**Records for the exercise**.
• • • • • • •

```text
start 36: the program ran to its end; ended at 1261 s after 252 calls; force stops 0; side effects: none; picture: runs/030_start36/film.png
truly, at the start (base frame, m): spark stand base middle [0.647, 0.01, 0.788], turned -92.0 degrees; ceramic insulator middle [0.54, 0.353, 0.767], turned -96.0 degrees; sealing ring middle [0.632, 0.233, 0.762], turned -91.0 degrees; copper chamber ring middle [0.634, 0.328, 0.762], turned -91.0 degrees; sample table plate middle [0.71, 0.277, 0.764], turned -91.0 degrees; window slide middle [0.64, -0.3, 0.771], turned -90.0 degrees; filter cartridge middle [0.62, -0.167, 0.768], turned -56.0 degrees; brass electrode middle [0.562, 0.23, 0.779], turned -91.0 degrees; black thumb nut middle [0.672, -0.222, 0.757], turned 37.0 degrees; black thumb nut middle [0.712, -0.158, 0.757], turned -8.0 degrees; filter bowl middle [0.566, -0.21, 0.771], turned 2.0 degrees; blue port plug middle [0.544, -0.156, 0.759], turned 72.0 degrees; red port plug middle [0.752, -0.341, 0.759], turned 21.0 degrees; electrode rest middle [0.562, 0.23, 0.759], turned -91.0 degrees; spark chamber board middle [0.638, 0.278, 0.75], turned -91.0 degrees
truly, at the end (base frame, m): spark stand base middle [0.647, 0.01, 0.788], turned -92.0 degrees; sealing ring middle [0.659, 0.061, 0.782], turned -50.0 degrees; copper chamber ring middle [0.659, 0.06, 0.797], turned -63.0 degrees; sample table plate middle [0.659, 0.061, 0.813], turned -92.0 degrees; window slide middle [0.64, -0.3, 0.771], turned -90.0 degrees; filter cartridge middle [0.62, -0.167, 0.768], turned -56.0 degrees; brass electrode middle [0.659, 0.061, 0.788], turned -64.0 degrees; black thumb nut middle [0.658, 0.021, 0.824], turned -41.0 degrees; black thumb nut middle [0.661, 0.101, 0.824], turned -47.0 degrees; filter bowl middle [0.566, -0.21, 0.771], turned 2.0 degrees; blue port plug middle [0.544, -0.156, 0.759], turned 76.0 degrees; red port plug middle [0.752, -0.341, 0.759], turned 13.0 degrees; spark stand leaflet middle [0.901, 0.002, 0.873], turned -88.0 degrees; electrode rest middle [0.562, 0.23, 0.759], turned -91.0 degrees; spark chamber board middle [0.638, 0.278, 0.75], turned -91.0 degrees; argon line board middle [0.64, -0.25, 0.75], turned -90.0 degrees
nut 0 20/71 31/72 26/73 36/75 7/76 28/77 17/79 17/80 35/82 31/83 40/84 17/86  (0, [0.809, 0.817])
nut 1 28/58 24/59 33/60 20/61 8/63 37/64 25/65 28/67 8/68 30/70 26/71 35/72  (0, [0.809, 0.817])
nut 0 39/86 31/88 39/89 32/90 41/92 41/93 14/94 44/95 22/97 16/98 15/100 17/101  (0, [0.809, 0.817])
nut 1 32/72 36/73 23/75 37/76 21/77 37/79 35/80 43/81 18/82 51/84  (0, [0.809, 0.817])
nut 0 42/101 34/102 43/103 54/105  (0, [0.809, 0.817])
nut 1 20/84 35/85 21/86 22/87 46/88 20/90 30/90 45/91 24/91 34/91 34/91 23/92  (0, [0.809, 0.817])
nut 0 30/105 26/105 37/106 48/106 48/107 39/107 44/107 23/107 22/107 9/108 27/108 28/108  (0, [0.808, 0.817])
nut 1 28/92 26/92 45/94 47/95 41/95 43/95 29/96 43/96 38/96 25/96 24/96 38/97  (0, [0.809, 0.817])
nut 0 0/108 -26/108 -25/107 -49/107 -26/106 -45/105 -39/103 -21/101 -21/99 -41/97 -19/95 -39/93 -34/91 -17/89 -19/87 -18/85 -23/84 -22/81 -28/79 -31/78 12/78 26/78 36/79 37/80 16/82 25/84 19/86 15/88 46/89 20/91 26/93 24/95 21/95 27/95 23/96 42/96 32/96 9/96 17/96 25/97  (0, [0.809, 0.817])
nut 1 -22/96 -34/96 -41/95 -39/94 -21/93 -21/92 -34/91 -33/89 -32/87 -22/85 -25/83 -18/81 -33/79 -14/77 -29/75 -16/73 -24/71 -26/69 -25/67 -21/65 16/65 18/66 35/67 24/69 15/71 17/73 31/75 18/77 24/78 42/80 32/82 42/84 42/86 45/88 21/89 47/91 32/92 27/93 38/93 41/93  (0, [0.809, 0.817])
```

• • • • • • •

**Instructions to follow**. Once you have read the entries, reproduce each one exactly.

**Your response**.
```text
start 36: the program ran to its end; ended at 1261 s after 252 calls; force stops 0; side effects: none; picture: runs/030_start36/film.png
truly, at the start (base frame, m): spark stand base middle [0.647, 0.01, 0.788], turned -92.0 degrees; ceramic insulator middle [0.54, 0.353, 0.767], turned -96.0 degrees; sealing ring middle [0.632, 0.233, 0.762], turned -91.0 degrees; copper chamber ring middle [0.634, 0.328, 0.762], turned -91.0 degrees; sample table plate middle [0.71, 0.277, 0.764], turned -91.0 degrees; window slide middle [0.64, -0.3, 0.771], turned -90.0 degrees; filter cartridge middle [0.62, -0.167, 0.768], turned -56.0 degrees; brass electrode middle [0.562, 0.23, 0.779], turned -91.0 degrees; black thumb nut middle [0.672, -0.222, 0.757], turned 37.0 degrees; black thumb nut middle [0.712, -0.158, 0.757], turned -8.0 degrees; filter bowl middle [0.566, -0.21, 0.771], turned 2.0 degrees; blue port plug middle [0.544, -0.156, 0.759], turned 72.0 degrees; red port plug middle [0.752, -0.341, 0.759], turned 21.0 degrees; electrode rest middle [0.562, 0.23, 0.759], turned -91.0 degrees; spark chamber board middle [0.638, 0.278, 0.75], turned -91.0 degrees
truly, at the end (base frame, m): spark stand base middle [0.647, 0.01, 0.788], turned -92.0 degrees; sealing ring middle [0.659, 0.061, 0.782], turned -50.0 degrees; copper chamber ring middle [0.659, 0.06, 0.797], turned -63.0 degrees; sample table plate middle [0.659, 0.061, 0.813], turned -92.0 degrees; window slide middle [0.64, -0.3, 0.771], turned -90.0 degrees; filter cartridge middle [0.62, -0.167, 0.768], turned -56.0 degrees; brass electrode middle [0.659, 0.061, 0.788], turned -64.0 degrees; black thumb nut middle [0.658, 0.021, 0.824], turned -41.0 degrees; black thumb nut middle [0.661, 0.101, 0.824], turned -47.0 degrees; filter bowl middle [0.566, -0.21, 0.771], turned 2.0 degrees; blue port plug middle [0.544, -0.156, 0.759], turned 76.0 degrees; red port plug middle [0.752, -0.341, 0.759], turned 13.0 degrees; spark stand leaflet middle [0.901, 0.002, 0.873], turned -88.0 degrees; electrode rest middle [0.562, 0.23, 0.759], turned -91.0 degrees; spark chamber board middle [0.638, 0.278, 0.75], turned -91.0 degrees; argon line board middle [0.64, -0.25, 0.75], turned -90.0 degrees
nut 0 20/71 31/72 26/73 36/75 7/76 28/77 17/79 17/80 35/82 31/83 40/84 17/86  (0, [0.809, 0.817])
nut 1 28/58 24/59 33/60 20/61 8/63 37/64 25/65 28/67 8/68 30/70 26/71 35/72  (0, [0.809, 0.817])
nut 0 39/86 31/88 39/89 32/90 41/92 41/93 14/94 44/95 22/97 16/98 15/100 17/101  (0, [0.809, 0.817])
nut 1 32/72 36/73 23/75 37/76 21/77 37/79 35/80 43/81 18/82 51/84  (0, [0.809, 0.817])
nut 0 42/101 34/102 43/103 54/105  (0, [0.809, 0.817])
nut 1 20/84 35/85 21/86 22/87 46/88 20/90 30/90 45/91 24/91 34/91 34/91 23/92  (0, [0.809, 0.817])
nut 0 30/105 26/105 37/106 48/106 48/107 39/107 44/107 23/107 22/107 9/108 27/108 28/108  (0, [0.808, 0.817])
nut 1 28/92 26/92 45/94 47/95 41/95 43/95 29/96 43/96 38/96 25/96 24/96 38/97  (0, [0.809, 0.817])
nut 0 0/108 -26/108 -25/107 -49/107 -26/106 -45/105 -39/103 -21/101 -21/99 -41/97 -19/95 -39/93 -34/91 -17/89 -19/87 -18/85 -23/84 -22/81 -28/79 -31/78 12/78 26/78 36/79 37/80 16/82 25/84 19/86 15/88 46/89 20/91 26/93 24/95 21/95 27/95 23/96 42/96 32/96 9/96 17/96 25/97  (0, [0.809, 0.817])
nut 1 -22/96 -34/96 -41/95 -39/94 -21/93 -21/92 -34/91 -33/89 -32/87 -22/85 -25/83 -18/81 -33/79 -14/77 -29/75 -16/73 -24/71 -26/69 -25/67 -21/65 16/65 18/66 35/67 24/69 15/71 17/73 31/75 18/77 24/78 42/80 32/82 42/84 42/86 45/88 21/89 47/91 32/92 27/93 38/93 41/93  (0, [0.809, 0.817])
```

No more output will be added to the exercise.